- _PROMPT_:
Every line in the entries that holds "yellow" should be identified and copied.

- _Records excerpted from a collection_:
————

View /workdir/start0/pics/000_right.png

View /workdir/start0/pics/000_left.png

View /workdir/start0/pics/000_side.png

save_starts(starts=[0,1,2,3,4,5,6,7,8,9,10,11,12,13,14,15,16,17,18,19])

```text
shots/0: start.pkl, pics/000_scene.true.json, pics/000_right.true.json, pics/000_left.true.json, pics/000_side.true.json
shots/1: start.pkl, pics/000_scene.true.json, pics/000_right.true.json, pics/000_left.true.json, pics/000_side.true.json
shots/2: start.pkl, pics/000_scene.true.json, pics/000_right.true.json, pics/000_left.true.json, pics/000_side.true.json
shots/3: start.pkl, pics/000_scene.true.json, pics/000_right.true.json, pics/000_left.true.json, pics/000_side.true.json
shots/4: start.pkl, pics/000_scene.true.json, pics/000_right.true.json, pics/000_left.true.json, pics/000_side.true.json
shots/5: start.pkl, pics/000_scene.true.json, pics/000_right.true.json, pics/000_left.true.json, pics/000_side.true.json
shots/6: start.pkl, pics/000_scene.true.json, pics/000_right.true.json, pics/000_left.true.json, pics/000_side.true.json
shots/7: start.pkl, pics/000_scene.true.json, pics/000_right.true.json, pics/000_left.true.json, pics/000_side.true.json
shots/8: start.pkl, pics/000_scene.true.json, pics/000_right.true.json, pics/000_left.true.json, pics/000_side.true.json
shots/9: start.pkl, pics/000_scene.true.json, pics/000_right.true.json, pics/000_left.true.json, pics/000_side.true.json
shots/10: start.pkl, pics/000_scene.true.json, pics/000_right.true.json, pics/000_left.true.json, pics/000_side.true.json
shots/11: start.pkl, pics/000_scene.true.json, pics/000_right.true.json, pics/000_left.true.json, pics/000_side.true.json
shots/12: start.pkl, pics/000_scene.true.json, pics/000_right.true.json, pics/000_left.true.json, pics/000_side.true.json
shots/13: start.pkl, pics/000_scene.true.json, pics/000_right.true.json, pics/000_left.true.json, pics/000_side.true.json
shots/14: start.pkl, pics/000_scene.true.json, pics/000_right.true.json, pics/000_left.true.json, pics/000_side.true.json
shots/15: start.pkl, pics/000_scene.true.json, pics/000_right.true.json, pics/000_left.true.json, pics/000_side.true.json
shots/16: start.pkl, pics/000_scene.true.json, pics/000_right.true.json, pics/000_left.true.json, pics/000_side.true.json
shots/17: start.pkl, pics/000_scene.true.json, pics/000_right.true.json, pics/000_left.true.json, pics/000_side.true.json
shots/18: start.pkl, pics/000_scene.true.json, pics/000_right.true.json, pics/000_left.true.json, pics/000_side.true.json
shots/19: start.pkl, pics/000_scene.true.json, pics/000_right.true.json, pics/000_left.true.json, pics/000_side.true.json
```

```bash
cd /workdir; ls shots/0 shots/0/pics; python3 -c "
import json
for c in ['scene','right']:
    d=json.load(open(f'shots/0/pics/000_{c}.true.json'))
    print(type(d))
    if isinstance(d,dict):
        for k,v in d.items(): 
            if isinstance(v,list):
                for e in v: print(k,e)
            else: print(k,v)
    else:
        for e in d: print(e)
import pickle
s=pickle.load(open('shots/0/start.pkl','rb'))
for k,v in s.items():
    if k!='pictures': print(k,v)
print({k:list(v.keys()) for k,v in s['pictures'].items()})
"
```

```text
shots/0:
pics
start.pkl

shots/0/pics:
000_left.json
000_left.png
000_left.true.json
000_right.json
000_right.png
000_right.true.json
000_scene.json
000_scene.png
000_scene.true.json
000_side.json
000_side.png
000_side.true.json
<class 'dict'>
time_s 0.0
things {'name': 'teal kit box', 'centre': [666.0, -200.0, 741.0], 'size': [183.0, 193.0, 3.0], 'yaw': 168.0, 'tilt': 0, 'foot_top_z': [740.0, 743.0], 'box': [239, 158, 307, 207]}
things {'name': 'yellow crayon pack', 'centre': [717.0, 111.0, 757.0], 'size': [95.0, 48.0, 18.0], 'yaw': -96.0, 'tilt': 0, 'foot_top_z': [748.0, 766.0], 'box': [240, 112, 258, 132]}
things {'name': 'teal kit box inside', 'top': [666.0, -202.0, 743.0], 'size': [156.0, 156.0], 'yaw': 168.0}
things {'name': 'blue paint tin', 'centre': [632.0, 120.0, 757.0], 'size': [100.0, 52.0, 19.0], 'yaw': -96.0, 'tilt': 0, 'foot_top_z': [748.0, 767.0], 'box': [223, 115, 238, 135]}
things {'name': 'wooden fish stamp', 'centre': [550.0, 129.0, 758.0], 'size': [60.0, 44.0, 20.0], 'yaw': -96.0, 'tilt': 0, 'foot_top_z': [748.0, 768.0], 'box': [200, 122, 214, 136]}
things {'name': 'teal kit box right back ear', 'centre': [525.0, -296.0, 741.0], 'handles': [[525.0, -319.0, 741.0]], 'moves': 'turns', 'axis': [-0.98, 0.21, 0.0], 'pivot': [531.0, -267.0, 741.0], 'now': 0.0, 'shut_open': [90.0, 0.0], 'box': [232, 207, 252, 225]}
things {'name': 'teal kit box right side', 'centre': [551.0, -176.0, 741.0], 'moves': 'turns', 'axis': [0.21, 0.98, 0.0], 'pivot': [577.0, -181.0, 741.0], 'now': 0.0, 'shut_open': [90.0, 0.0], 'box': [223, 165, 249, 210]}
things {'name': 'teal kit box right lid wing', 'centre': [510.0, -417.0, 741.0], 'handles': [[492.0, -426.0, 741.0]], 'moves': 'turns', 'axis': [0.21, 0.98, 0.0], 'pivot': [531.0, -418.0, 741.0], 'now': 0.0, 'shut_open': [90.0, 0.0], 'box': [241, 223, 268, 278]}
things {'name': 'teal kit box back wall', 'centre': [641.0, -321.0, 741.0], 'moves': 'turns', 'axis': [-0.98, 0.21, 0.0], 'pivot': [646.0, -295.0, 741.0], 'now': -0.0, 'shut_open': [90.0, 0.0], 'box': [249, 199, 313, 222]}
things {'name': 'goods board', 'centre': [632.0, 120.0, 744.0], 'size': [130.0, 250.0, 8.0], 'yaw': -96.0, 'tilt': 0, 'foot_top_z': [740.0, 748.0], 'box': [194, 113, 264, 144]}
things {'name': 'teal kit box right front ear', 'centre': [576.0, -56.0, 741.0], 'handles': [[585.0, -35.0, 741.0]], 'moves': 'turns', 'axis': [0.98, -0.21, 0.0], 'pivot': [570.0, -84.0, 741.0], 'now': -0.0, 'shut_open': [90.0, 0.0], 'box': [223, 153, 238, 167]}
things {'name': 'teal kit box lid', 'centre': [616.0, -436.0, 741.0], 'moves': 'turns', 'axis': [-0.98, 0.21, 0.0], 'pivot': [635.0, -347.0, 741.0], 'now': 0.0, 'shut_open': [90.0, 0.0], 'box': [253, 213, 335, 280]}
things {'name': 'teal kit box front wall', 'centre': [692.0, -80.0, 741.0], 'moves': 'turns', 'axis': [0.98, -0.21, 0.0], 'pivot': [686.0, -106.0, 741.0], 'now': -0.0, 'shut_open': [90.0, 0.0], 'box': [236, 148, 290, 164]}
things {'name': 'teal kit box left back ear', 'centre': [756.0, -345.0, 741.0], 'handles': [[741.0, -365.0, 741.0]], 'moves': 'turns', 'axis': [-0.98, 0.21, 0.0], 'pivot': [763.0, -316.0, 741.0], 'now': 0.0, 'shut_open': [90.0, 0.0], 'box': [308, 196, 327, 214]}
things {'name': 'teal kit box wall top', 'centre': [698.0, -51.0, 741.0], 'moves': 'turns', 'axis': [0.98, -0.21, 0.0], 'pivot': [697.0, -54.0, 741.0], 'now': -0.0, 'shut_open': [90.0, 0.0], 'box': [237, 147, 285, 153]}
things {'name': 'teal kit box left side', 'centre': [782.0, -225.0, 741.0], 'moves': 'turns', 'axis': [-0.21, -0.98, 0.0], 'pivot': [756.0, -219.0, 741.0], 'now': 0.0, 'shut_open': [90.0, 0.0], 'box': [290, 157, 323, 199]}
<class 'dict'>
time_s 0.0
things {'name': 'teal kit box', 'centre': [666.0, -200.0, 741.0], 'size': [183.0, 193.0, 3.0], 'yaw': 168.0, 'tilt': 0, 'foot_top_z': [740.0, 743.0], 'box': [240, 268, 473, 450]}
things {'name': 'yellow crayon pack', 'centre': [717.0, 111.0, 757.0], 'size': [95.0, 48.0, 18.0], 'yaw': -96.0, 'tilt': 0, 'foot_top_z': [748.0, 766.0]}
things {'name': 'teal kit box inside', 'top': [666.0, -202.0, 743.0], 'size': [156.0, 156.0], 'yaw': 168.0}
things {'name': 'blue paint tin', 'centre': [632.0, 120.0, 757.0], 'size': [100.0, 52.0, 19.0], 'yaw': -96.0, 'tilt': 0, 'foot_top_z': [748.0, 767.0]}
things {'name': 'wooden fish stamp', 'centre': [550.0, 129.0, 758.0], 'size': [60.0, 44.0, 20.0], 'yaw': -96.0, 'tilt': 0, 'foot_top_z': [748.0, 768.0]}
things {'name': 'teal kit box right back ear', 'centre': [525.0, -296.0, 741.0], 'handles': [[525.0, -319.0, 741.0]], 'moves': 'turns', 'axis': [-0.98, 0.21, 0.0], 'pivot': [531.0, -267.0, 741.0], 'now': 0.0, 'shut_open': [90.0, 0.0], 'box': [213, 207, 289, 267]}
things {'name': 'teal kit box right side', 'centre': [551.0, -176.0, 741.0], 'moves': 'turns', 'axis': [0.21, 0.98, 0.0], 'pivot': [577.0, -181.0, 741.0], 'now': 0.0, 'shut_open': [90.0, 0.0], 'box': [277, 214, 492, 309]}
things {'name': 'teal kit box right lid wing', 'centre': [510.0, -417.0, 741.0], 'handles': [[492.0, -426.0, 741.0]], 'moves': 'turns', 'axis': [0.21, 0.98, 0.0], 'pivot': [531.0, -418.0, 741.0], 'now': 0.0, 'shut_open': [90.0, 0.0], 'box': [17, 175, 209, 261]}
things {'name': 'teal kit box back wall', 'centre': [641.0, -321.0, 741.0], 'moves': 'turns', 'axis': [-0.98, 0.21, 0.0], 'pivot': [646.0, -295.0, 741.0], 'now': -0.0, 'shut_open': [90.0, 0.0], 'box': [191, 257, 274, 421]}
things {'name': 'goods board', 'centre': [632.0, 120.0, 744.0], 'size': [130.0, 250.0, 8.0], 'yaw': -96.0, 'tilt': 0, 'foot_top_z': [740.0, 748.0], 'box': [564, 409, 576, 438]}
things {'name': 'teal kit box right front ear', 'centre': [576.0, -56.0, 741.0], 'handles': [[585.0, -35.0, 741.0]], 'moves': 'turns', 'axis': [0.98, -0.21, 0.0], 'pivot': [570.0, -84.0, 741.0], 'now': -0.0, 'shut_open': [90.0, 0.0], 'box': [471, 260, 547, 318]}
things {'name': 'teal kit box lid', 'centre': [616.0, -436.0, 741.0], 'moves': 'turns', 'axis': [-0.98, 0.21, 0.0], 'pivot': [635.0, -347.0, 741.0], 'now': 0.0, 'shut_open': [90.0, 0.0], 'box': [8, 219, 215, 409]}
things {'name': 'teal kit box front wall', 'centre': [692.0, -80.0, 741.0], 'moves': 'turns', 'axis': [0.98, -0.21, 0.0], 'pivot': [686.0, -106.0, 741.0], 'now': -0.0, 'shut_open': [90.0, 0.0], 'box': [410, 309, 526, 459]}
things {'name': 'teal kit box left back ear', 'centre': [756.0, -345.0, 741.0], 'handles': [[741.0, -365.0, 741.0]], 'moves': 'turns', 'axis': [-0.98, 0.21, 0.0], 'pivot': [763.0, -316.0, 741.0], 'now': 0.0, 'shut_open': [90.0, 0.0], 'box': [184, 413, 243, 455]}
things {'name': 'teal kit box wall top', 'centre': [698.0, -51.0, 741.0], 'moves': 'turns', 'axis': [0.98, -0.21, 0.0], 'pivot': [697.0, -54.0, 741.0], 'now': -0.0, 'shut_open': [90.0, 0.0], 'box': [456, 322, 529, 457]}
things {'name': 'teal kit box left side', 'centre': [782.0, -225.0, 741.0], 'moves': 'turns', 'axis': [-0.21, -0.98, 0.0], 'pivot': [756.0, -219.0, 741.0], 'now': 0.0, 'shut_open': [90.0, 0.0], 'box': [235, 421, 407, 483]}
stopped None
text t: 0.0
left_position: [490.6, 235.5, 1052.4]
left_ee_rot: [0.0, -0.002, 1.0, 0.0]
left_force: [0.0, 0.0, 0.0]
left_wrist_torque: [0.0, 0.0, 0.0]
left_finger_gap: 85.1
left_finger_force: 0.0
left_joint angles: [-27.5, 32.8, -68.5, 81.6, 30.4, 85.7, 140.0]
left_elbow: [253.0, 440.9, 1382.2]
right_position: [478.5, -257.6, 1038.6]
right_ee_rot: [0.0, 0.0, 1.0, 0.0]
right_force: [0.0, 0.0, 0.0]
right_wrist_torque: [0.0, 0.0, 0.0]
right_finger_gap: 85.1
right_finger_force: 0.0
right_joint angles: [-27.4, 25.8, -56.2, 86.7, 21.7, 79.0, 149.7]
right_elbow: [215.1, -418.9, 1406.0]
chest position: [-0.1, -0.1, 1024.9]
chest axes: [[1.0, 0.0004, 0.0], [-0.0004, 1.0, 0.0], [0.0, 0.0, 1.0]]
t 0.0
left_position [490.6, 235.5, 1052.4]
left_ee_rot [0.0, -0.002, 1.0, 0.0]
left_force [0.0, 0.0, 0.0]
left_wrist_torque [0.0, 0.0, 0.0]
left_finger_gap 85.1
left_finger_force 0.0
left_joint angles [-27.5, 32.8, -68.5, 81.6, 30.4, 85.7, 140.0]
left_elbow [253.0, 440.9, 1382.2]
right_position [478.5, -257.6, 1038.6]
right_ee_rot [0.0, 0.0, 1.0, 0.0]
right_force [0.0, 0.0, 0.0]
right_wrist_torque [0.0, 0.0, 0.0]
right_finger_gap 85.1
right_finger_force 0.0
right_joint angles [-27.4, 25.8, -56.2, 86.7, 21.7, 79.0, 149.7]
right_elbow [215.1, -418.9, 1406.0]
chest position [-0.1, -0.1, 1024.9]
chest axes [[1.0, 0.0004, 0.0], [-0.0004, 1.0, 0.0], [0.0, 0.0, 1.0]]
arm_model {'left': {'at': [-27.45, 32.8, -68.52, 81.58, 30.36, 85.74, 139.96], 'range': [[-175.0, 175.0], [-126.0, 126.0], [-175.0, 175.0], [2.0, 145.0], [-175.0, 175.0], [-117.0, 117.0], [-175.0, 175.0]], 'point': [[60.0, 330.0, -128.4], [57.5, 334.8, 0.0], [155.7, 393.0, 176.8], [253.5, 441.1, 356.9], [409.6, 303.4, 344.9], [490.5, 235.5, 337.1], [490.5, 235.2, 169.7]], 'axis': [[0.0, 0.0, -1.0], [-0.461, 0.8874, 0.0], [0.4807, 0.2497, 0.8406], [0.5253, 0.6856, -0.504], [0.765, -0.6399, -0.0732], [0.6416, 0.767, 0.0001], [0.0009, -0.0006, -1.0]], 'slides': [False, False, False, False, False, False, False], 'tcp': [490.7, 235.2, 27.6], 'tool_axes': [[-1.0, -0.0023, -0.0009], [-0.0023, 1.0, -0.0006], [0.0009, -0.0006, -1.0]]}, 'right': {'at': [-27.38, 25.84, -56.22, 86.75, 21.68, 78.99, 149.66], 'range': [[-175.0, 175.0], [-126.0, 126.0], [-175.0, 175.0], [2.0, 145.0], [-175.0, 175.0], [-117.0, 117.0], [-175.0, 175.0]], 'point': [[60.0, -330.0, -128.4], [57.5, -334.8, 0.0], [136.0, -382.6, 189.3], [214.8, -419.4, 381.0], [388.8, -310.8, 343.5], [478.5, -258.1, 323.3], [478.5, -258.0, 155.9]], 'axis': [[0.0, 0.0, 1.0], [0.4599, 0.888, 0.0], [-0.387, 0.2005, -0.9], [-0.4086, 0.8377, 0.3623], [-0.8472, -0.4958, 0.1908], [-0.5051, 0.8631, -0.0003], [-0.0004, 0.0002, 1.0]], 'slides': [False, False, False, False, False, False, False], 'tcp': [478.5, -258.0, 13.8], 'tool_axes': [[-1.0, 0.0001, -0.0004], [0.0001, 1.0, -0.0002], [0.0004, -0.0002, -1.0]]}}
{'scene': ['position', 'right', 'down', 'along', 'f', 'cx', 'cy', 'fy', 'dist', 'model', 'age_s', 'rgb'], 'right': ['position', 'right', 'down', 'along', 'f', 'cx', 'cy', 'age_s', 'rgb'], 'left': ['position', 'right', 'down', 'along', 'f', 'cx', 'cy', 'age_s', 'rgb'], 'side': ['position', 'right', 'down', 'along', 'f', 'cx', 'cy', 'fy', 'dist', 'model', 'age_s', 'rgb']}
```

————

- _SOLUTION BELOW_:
things {'name': 'yellow crayon pack', 'centre': [717.0, 111.0, 757.0], 'size': [95.0, 48.0, 18.0], 'yaw': -96.0, 'tilt': 0, 'foot_top_z': [748.0, 766.0], 'box': [240, 112, 258, 132]}
things {'name': 'yellow crayon pack', 'centre': [717.0, 111.0, 757.0], 'size': [95.0, 48.0, 18.0], 'yaw': -96.0, 'tilt': 0, 'foot_top_z': [748.0, 766.0]}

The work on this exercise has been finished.